To bring this all to a close, let me quote Kyle again, who somewhere in the first third of his post, when talking about the various reasons why players are pushed towards finding and repeating the most efficient way to get through battles, wrote this:

"If it’s a run-of-the-mill random encounter, they [the players] want to end it quickly so they can get back to the game [emphasis mine]."

(Just a note that I'm not accusing Kyle of thinking that random encounters in games are meaningless or anything like that, I just found his way of phrasing very interesting)

There's this Interview with the Director of Dungeon Encounters, who also designed the majority of the battle systems in the Final Fantasy series, where he said that Final Fantasy 1 was built with 500 Encounters in mind. Now that number was mostly picked, because of the total length it would take to get through the game in a debug session, but it also shows that the encounters were a very important part of the game and not an afterthought.
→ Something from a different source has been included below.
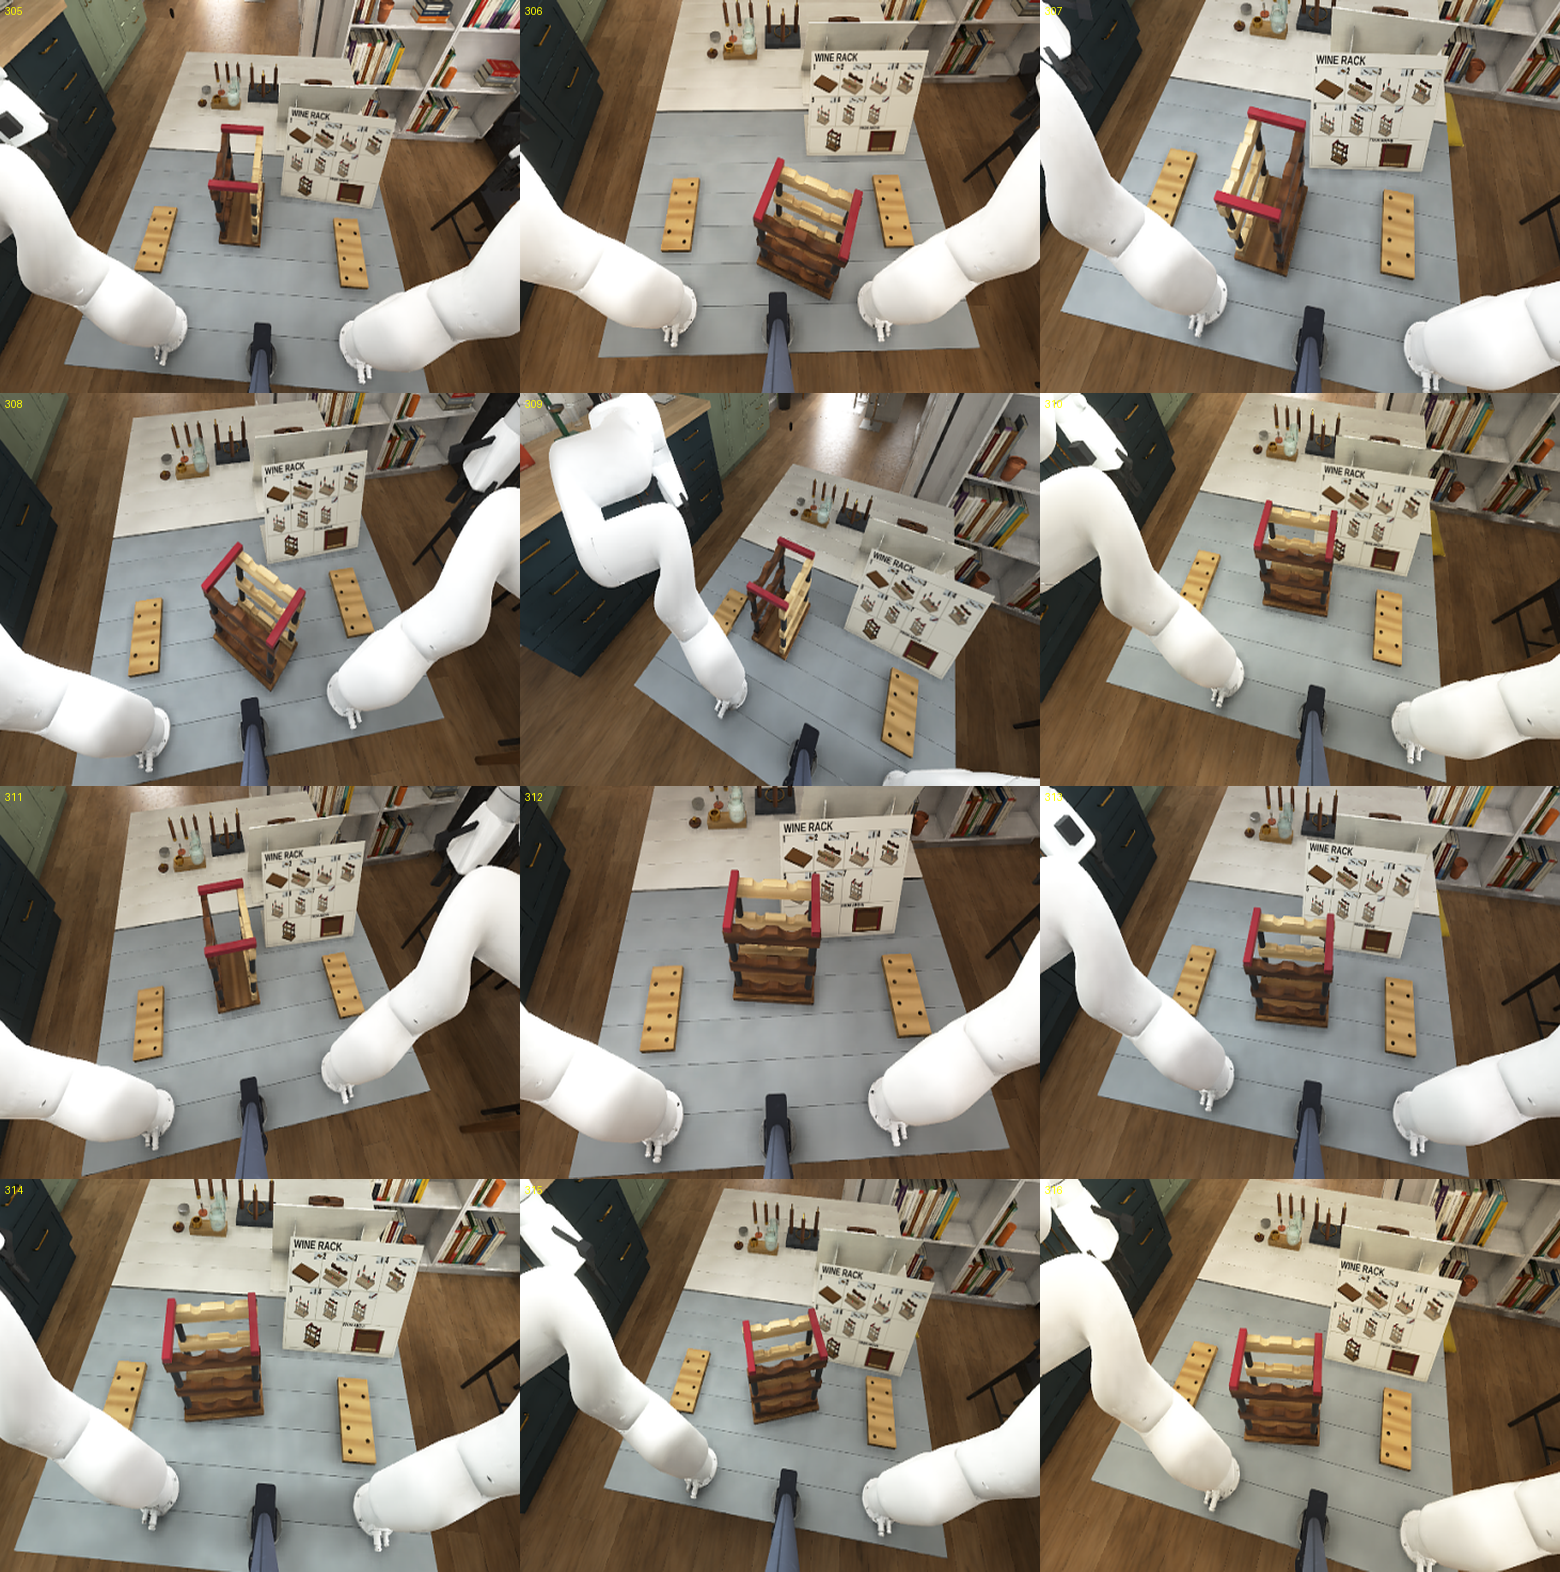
When I started building the Dungeon for my project, I started with a corridor full of encounters. The fights came first, then came the space.

Now obviously, there's more to a JRPG than the battles and random encounters, but I feel this idea that a random encounter is just a nuisance that keeps you from playing the game is deeply wrong. If you put random encounters, or non-random "minor" encounters in your game, you have to build it around them. Otherwise, you will most likely end up with something that feels more like a chore (which again, is fine if that's what you're going for).

This all brings me back to my position that battles are moments of dramatic tension where the commands, the framing of the battle and the math can be used to say something about your game's story, its characters and even its world's metaphysical makeup. You can use them to tell stories about specific characters, you can use them to tell a joke, or to laugh at the player's expense. They can be about fighting a group of little guys, or a castle, but you could also frame a date as a battle, or being stuck in a high-school debate club. They matter as much as the space you put in between them and the cutscenes you put at the end of it all.

So let me contradict myself and be prescriptive at the end:

If you want to make an RPG that has battles in it, care about them, be interested in them and ask yourself what you want them to be and how you can use them to tell the story you want to tell.

It's not that anything should be a battle, but anything could be a battle. It all depends on you.